How can the United States ever repay 33 trillion of debt? First, it is important to understand this is not unique to the United States. There is nearly 100 trillion dollars in government debt in the world. The most important thing is that a borrower can service the debt they have. The US services debt through taxation. The challenge now is that higher interest rates are driving up the cost of servicing the debt. Some predict it will be necessary to raise tax rates or reduce government spending to afford this. The US economy is currently the strongest economy in the world based on GDP. There are numerous reasons why, including capitalism, demographics, energy independence, and security. The good news for the US economy is that these factors are becoming more popular and attracting businesses to return to the US that previously left for other countries. 

How will the geopolitical issues around the world impact our economy and markets? The geopolitical tensions are unfortunate (and in several cases, devastating), and it reminds me how blessed I should feel to live here in the United States. Yes, we have our problems to work through—always have and always will. We are watching closely how these tensions could further impact the economy and markets. Thus far, our global experts see a continued pressure on certain commodities due to the Russia-Ukraine situation. But this seems to be largely baked into the economy. This is a very fluid situation that we are working hard to keep on top of and will make any adjustments to our portfolios as needed.

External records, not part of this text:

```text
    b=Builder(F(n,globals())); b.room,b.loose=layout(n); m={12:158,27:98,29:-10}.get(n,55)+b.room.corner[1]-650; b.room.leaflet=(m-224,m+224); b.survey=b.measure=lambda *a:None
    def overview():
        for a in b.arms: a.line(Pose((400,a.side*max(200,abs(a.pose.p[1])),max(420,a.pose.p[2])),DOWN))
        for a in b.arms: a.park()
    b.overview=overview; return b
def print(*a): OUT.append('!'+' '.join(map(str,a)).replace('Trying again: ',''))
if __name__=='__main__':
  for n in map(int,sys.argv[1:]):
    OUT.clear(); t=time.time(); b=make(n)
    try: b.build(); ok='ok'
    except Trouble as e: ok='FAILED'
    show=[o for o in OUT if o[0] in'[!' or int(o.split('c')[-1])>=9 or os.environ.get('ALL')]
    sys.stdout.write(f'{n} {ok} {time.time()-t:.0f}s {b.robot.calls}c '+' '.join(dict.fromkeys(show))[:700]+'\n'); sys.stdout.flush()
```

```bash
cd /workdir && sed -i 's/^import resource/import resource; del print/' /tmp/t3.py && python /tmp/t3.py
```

What bright spots are you seeing for the US economy and investors? Sure, it is possible to have a recession in 2024. That would impair the near-term investment horizon. It would create buying opportunities for the long-term minded investors. Currently we see various buying opportunities in pockets of the market for those that have a 3-5 year or longer time horizon. Very few predicted the strong first half we had in 2023. We recommend easing into markets and talking with your advisor about ways to protect against some of the potential downside, so you can capture the potential upside. We believe most investors will be more successful with that strategy rather than trying to time markets. 

 o Higher interest rates have created opportunities for both short and long investors. For the shorter-term investor, it is a relief to see yields near 5% in conservative assets such as CD’s and notes. Using investment solutions with buffers against loss such as buffered ETF’s and bank notes continue to be an option with rates much higher than we saw before the interest rate hikes. 

o Productivity has improved dramatically over the last decade. Technological advances in healthcare, communications, and safety have made the average human more productive. This will continue to accelerate as the US is regaining market share in manufacturing and increasing its independence in technology. In addition, the US has a strong younger population, ages 25-32, looking to form households in the coming decade. Our age demographics are much better than most countries in the world. 

o The employment data has remained stronger than one might have expected as mortgage rates near 8%. Bullish economists and investors argue bearish folks are overlooking the impact of the government infrastructure programs. There are 37,000 of them! We heard from the president of a construction company how busy they are with infrastructure programs such as roads, bridges, etc. He said the difference is that 5 years ago his business was 70% private sector. Today it has flipped and nearly 75% is government work. One can argue whether this is a good or a bad thing—I am not here to do that. The point is that government spending on infrastructure could soften the blow otherwise felt by higher rates and QT by the government. Therefore, some experts argue this could prevent or lessen the impact of recession.